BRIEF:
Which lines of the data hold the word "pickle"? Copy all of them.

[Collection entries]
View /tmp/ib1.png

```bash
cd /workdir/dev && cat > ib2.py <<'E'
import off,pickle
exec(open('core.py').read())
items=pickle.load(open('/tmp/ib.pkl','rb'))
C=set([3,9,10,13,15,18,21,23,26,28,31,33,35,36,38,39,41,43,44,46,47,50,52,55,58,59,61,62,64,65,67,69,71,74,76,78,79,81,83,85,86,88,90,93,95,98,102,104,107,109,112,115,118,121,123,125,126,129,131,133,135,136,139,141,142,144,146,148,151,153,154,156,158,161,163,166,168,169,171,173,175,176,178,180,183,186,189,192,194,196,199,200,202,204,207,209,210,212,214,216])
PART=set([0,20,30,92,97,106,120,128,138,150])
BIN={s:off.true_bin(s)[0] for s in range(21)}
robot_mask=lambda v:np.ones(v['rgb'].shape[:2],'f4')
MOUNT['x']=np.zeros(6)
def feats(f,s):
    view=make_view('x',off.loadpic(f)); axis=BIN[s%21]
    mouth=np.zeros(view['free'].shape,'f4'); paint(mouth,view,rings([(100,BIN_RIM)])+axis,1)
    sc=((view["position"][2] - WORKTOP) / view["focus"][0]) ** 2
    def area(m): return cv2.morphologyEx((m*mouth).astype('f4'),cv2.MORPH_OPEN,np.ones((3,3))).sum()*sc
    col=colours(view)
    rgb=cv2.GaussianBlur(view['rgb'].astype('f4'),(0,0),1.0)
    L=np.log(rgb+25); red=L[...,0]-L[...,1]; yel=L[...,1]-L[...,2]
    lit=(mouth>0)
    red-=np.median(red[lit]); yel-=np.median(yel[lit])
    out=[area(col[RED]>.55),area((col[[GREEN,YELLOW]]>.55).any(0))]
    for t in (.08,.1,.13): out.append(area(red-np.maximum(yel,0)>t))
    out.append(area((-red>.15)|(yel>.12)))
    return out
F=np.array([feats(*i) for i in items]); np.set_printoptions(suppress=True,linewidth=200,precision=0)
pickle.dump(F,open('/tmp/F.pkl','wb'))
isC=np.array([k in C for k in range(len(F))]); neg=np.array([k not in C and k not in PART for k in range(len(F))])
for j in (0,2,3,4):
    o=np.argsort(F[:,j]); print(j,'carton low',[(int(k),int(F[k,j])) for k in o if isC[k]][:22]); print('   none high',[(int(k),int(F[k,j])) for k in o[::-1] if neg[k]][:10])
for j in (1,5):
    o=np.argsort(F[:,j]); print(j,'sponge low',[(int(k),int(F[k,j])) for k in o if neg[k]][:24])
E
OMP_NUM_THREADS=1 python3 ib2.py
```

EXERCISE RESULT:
import off,pickle
items=pickle.load(open('/tmp/ib.pkl','rb'))
pickle.dump(F,open('/tmp/F.pkl','wb'))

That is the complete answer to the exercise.